Садретдин-хан с надеждой смотрел на своего помощника. Муфтию, да и другим главарям, Рустам не
понравился. Молодой человек был в легком, светлом костюме, очень отличался от присутствующих.
Муфтий был уверен, что скромный преданный Махмуд-бек снимет с себя тяжкое обвинение. А если не
снимет?
Садретдин-хан взглянул на пунцовое лицо Фузаила Максума, на его тяжелые руки, лежащие на кобуре
маузера. Здесь приговор выносился быстро.
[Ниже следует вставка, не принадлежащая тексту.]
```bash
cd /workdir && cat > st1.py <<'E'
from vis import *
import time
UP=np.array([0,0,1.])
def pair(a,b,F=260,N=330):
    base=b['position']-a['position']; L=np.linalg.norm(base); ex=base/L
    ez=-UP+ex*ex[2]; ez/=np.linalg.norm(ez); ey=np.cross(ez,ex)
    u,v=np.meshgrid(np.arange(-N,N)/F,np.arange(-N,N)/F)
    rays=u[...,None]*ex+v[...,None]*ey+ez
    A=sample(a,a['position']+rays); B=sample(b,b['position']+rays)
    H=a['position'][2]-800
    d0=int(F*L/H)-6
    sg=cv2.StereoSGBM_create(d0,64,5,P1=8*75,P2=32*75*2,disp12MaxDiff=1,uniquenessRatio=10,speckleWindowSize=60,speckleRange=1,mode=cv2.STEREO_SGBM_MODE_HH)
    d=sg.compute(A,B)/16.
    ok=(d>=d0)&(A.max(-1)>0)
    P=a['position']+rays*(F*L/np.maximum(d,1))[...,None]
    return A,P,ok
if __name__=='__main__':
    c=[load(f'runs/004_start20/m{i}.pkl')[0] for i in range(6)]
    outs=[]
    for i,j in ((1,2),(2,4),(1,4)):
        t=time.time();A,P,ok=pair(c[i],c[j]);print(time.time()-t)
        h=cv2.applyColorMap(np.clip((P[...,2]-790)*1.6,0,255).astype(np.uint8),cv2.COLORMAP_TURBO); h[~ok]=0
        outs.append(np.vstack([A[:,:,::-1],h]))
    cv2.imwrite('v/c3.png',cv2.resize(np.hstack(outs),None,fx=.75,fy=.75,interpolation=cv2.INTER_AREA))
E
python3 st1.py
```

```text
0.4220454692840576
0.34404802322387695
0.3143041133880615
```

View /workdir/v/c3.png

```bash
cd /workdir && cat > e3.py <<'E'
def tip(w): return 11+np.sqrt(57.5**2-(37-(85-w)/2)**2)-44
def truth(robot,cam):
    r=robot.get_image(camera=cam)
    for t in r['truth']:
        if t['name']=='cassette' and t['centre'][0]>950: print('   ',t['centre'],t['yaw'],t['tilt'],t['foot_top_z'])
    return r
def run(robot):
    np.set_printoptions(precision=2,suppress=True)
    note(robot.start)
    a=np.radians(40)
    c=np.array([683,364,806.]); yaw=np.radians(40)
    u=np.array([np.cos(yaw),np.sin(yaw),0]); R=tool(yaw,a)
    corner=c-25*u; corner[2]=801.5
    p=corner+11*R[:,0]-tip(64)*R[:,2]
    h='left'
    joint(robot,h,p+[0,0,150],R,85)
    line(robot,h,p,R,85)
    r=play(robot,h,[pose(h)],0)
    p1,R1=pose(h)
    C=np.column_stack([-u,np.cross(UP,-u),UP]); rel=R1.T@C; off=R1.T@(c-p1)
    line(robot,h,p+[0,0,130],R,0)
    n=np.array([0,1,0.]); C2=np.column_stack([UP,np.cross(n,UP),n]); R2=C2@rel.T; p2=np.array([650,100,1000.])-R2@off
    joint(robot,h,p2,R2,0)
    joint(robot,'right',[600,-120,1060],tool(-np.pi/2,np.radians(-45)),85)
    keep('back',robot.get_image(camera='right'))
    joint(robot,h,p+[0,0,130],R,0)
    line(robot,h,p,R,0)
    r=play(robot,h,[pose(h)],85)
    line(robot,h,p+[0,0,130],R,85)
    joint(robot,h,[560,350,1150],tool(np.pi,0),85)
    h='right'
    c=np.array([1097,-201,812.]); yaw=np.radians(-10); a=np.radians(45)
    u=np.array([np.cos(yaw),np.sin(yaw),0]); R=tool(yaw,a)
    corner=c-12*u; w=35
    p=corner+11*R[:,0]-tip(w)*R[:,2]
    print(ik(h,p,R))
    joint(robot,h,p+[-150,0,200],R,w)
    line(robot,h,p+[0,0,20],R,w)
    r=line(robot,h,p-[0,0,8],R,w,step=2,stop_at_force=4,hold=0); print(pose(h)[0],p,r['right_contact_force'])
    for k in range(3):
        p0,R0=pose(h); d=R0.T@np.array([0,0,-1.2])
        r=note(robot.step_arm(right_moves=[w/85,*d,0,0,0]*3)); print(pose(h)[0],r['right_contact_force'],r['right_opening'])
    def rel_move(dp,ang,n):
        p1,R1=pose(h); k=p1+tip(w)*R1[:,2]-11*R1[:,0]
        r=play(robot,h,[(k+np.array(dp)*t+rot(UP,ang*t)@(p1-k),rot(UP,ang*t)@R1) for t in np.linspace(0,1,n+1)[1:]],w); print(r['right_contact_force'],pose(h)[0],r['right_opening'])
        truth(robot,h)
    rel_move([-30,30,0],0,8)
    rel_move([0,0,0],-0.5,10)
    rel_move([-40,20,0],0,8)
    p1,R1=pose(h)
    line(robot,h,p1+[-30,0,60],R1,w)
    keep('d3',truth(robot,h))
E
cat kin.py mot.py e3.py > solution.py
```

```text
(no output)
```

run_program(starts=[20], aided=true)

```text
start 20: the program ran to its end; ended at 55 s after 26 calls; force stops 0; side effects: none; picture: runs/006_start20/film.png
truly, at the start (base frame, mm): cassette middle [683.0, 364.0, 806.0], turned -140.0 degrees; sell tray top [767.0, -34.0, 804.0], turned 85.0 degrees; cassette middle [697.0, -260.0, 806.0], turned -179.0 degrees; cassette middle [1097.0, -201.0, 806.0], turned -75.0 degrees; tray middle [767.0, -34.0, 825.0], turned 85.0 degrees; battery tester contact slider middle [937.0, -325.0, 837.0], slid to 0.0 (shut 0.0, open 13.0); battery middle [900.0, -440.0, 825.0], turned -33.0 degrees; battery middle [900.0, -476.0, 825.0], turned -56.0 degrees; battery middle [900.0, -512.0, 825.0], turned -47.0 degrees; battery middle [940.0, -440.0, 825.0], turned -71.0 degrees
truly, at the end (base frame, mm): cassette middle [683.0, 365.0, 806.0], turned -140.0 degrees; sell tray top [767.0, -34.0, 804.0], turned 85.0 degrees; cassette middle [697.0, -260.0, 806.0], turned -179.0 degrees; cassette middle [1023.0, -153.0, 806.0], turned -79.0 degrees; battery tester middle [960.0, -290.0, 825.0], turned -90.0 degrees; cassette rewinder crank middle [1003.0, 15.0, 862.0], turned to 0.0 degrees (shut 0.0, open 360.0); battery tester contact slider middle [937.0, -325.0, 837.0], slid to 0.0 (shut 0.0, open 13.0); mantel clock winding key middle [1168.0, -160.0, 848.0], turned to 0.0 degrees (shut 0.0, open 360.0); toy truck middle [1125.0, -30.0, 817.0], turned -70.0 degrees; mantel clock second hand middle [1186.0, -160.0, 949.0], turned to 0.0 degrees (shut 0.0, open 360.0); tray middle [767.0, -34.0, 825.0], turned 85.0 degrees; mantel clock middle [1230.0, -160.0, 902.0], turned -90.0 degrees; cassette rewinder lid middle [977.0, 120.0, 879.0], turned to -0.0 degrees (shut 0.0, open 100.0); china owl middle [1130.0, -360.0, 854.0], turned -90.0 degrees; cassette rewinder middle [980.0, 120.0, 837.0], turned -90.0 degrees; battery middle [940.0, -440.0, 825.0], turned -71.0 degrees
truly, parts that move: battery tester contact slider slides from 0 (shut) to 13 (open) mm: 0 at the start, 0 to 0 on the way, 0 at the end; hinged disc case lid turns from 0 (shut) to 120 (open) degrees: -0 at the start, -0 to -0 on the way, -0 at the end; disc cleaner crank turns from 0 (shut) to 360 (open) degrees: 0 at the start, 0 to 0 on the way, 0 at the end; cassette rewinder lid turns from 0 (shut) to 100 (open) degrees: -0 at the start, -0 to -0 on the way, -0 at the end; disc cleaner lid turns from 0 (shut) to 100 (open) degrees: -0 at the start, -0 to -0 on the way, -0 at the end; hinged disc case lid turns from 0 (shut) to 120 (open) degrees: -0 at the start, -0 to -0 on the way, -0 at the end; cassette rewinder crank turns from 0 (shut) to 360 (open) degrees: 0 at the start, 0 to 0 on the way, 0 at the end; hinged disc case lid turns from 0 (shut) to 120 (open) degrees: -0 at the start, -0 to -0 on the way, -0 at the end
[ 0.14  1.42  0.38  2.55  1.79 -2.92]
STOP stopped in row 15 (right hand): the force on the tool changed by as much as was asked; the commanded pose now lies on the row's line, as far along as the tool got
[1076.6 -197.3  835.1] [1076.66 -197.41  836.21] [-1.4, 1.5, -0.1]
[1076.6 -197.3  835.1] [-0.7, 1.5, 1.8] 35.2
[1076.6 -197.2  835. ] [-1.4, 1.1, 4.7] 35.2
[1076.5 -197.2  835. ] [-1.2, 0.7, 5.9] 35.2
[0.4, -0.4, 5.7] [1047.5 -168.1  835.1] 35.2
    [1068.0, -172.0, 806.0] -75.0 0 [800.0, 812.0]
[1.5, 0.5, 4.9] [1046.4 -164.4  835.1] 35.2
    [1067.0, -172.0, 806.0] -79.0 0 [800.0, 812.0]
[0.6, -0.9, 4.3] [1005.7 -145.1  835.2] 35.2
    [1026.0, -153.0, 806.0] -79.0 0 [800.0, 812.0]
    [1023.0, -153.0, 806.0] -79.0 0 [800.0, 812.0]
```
Муфтий не верил в обвинение, которое только что предъявил Рустам Махмуд-беку. Но
предостерегающие слова Эсандола, угрюмое молчание Курширмата, багровое лицо Фузаила Максума
вызывали тревогу.
- Почему зря, Камил? - Рустам усмехнулся. - Ты - сын большевика, которого убил Ислам-курбаши. Да,
сын! Ты в Баку вступил в комсомол. В Самарканде стал большевиком.
- Отца я не помню. Меня воспитывал Джумабай.
- Не порочь имя благородного человека. Он - двоюродный брат моего отца. Он стал и моим отцом. Вот
завещание...
- Завещание фальшивое, - твердо заявил Махмуд-бек.
- Ты стал ученым, Камил, - не отступал Рустам. - Тебя научили большевики. Но здесь - умные люди.
Расскажи им, как вступал в партию.
- Так было нужно. Об этом знал Икрам Валиевич, уважаемый человек, друг Мустафы Чокаева.
Садретдин-хан утвердительно кивнул.
- Нам нужно было занять руководящие посты. Если бы не разгром нашей организации...
- Организация! - скривился Рустам. - Собирались молодые преподаватели, говорили о стихах...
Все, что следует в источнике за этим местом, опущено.